August 21, 2022

Ray Stevens CabaRay Nashville on YouTube: E-13, S-1

Hello Ray Stevens fans!! I just finished watching the Friday evening YouTube upload of Episode 13, Season 1 of Ray Stevens CabaRay Nashville. In this episode the special guest happens to be Billy Dean. Ray opened the show singing the comical "Little By Little" from his 2015 comedy album, Here We Go Again!. If you're familiar with Ray's intro by Bill Cody in each episode you're probably familiar with that phrase. Bill usually says "and now...don't look, Ethel...but here we go again...". The song is comical but it also could be categorized as an inspirational song. 

Up next is a clip from Ray's Branson, Missouri years where he does a parody of "Secret Agent Man" in which he sings "Information Man" and incorporates an enlarged cordless phone to speak into. An operator gives Ray a lot of verbal grief and without warning Ray pulls out a gun and shoots the phone's receiver. After this clip ends Ray introduces Billy Dean. 

I first heard of Billy Dean in the early 1990s. His breakthrough song, "Only Here For a Little While", provided a little insight into the style of songs he would largely become known for...positive, uplifting story songs. Billy talks about his professional relationship with The Gatlin Brothers and how he and Larry Gatlin teamed up and wrote a song together called "An American with a Remington". Billy tells the story behind the song and how important gun ownership happens to be. Billy remarks that the song's video received more than 16 million views on Facebook within a week's time and the video upload on Larry Gatlin's social media pages as well as his own social media added to that total.  

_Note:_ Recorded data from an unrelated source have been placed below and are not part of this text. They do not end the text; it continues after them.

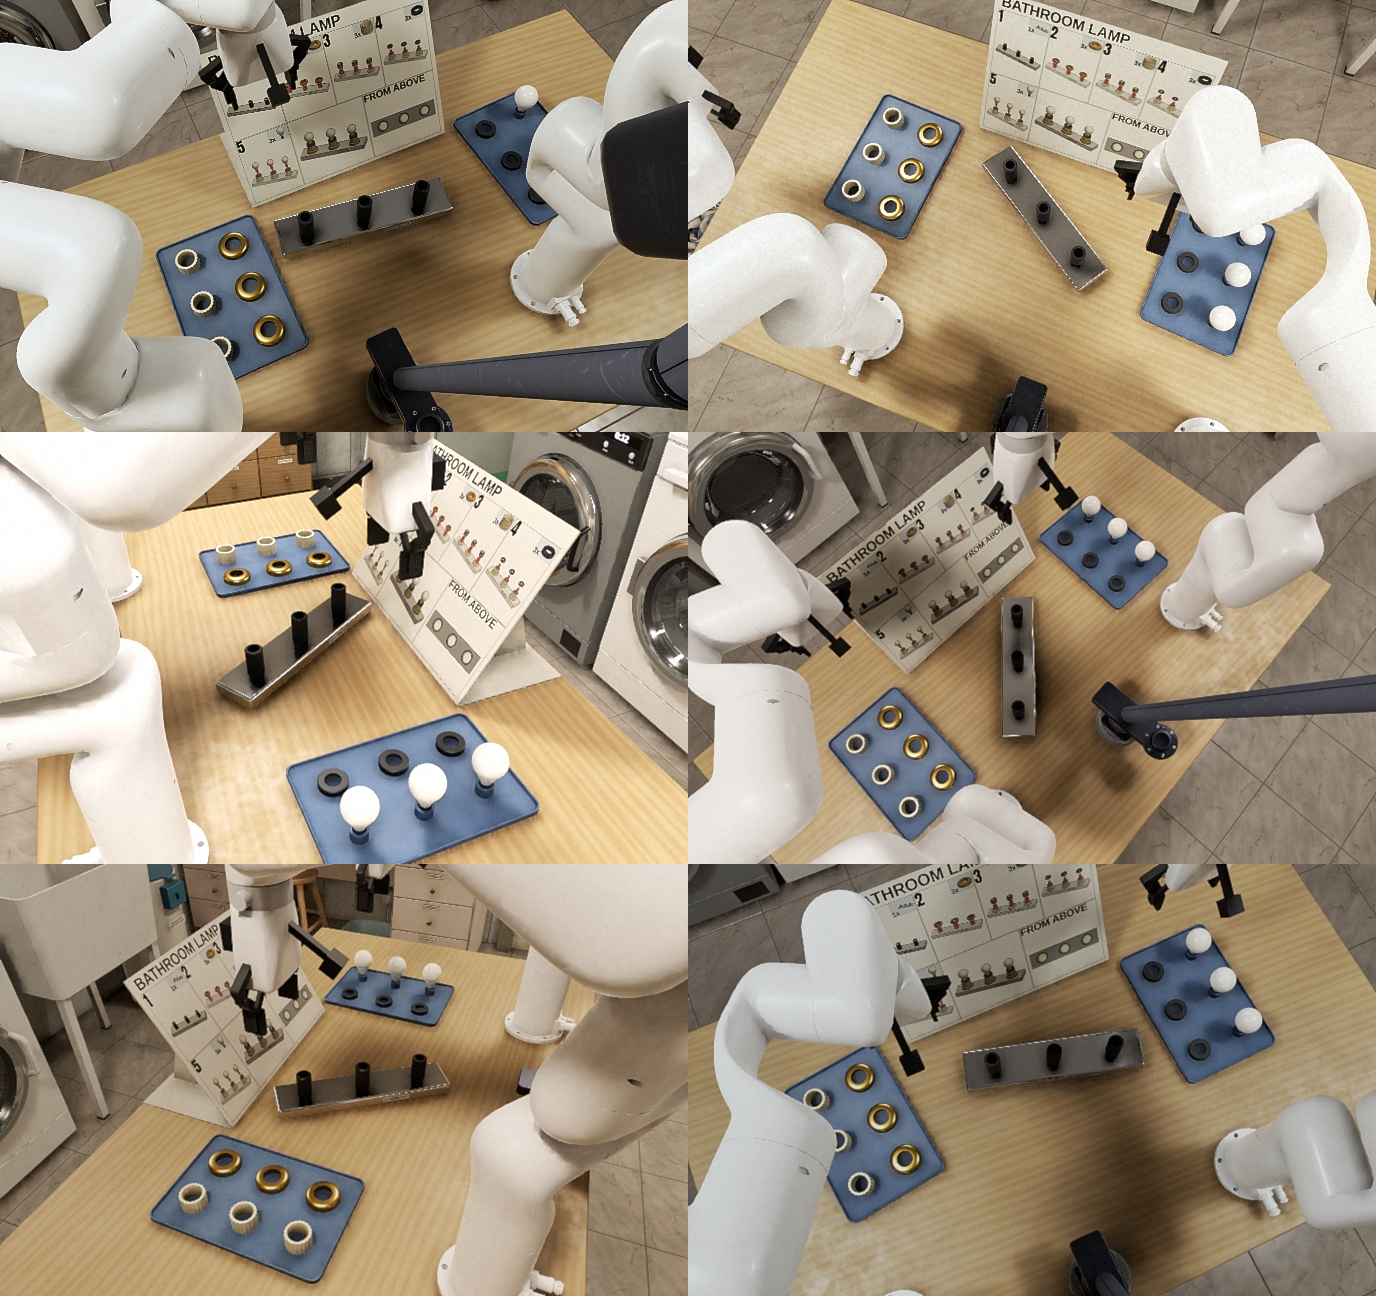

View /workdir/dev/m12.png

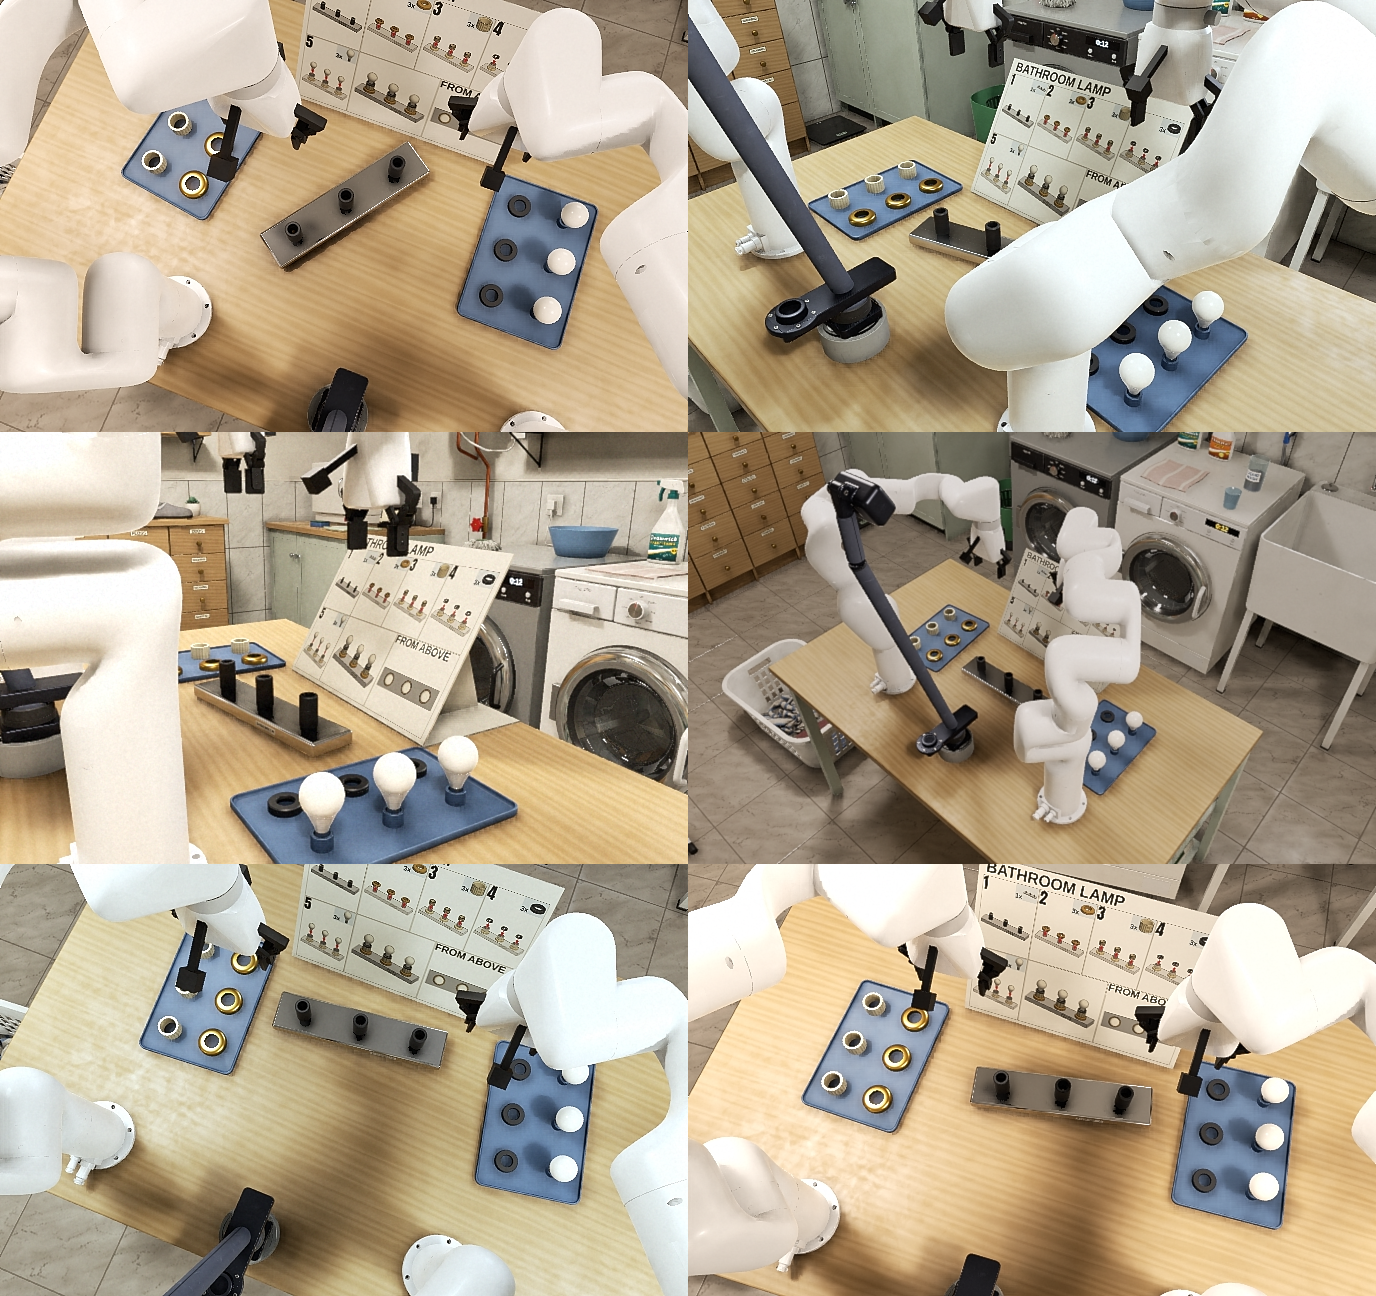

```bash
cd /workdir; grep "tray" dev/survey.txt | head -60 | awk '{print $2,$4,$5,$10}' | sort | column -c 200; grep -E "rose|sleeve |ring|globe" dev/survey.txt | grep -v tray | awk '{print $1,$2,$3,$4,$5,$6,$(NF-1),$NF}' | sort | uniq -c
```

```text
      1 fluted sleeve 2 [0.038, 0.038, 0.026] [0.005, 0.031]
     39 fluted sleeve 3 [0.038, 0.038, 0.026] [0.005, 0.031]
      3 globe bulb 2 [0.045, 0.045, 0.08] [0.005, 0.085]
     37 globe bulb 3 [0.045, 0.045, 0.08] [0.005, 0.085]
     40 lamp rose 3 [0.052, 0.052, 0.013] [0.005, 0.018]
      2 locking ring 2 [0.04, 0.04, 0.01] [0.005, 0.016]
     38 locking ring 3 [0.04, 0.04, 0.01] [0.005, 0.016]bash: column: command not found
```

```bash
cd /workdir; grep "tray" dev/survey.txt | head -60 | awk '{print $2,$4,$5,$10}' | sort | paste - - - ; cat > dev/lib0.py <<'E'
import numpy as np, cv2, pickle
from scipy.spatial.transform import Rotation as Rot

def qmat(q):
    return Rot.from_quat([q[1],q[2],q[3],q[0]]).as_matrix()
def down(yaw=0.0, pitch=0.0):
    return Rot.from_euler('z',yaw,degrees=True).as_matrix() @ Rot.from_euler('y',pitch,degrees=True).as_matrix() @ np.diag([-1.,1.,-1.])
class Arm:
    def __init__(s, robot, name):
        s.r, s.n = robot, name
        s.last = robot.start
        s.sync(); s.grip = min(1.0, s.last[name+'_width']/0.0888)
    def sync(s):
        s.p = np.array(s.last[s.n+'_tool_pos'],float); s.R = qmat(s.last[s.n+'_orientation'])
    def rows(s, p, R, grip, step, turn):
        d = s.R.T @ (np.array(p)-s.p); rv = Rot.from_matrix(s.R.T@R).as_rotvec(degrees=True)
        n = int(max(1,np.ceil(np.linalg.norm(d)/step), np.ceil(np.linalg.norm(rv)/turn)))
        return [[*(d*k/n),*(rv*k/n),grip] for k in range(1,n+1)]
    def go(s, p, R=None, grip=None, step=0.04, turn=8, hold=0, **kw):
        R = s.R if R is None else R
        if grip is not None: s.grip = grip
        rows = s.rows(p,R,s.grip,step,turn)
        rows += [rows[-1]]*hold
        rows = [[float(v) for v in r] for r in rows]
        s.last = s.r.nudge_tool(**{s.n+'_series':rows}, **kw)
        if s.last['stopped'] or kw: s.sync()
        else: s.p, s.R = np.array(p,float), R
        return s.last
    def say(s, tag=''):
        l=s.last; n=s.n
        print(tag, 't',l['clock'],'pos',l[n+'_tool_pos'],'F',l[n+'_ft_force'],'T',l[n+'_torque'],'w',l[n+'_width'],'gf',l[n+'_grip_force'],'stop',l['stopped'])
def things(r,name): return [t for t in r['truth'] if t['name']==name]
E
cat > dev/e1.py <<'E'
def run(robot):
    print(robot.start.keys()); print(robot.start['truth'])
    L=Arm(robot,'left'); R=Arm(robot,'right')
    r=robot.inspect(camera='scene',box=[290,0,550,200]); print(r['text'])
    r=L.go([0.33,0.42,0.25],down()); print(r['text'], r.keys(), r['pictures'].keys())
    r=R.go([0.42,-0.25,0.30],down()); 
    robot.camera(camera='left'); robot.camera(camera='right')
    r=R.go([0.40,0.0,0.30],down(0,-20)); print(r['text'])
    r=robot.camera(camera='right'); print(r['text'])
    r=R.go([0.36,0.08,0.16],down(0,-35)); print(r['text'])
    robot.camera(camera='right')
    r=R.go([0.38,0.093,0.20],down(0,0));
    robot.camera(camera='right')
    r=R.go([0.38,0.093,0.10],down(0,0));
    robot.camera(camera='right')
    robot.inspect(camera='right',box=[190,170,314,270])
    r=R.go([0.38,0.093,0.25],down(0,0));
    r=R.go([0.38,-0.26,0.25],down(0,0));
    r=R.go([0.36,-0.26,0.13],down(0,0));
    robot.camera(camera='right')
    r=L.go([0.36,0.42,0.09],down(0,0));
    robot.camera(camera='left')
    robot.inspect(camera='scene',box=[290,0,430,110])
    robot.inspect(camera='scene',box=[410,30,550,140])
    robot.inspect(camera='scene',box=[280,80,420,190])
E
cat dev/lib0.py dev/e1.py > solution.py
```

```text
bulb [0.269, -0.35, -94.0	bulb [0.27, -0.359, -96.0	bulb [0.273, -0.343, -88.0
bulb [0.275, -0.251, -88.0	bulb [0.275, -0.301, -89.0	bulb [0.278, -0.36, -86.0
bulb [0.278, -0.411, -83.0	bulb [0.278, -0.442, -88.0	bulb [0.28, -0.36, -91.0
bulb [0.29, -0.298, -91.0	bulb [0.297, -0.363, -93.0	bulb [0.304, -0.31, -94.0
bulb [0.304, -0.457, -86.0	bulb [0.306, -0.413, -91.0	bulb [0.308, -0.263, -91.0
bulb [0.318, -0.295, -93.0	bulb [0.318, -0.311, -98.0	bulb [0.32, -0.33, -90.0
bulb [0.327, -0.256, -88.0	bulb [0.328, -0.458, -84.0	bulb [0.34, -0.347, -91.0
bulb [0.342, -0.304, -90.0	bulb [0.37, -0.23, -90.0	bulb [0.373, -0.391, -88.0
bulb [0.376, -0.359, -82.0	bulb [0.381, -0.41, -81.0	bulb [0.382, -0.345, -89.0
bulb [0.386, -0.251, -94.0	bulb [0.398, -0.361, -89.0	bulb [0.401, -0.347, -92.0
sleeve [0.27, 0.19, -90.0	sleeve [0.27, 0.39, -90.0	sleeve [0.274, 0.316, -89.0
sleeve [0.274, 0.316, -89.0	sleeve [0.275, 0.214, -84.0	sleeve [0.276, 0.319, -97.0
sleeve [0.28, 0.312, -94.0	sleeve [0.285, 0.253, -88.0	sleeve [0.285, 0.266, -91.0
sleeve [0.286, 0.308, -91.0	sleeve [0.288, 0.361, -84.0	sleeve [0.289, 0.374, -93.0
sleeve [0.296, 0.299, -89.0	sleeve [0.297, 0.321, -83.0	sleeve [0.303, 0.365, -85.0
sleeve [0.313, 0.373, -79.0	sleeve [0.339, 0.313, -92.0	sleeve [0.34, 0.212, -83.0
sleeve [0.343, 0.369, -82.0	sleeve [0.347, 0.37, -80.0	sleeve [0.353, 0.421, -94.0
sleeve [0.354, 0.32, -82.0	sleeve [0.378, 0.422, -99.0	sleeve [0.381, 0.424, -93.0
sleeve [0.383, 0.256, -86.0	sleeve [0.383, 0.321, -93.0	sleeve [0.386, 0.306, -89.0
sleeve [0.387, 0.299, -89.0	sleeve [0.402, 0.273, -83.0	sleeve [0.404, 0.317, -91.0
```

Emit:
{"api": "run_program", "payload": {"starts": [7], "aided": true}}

Billy's follow-up performance is "Billy the Kid". Prior to the performance he explains the history behind the real Old West outlaw, Billy the Kid, and makes mention of the outlaw's rabid admirers and how his headstone had been vandalized so much in New Mexico that the cemetery has since placed prison bars over top of the headstone. Billy then remarks that the song's lyrics are actually about his own childhood and how, at that point in time, parents encouraged their kids to 'run out and play' rather than stay in their front or back yards. Billy says that, as a kid, he liked playing Cops and Robbers as well as Cowboys and Indians. "Billy the Kid", the song, details Billy Dean's nostalgic look back on his childhood and in adulthood he wonders whatever happened to his innocence and that he misses his childhood. In the screen cap below it captures Billy in a laughing mood as he and Ray discuss The Gatlin Brothers. 

As a trivial note, Ray once recorded a song which featured a Billy Dean co-writer credit called "Meanwhile". The song appears on Ray's 1993 Curb Records studio album, Classic Ray Stevens, but there's no discussion of that recording. Billy co-wrote it with radio personalities/songwriters Gerry House and Devon O'Day.

Ray closed the show singing the rousing iconic novelty song, "The Preacher and the Bear". Don Cusic gave a brief history of the song and mentioned Phil Harris popularizing it...and then Ray started into the song and given the religious overtone he was in character and even intentionally dropped a lot of letters off his words to give them a more southern twang...emulating the Phil Harris style. 


This happens to be the final episode of Season One of Ray Stevens CabaRay Nashville. Ray produced 13 episodes of his TV series per season. It's my guess that Episode One, Season Two will air this coming Friday on YouTube.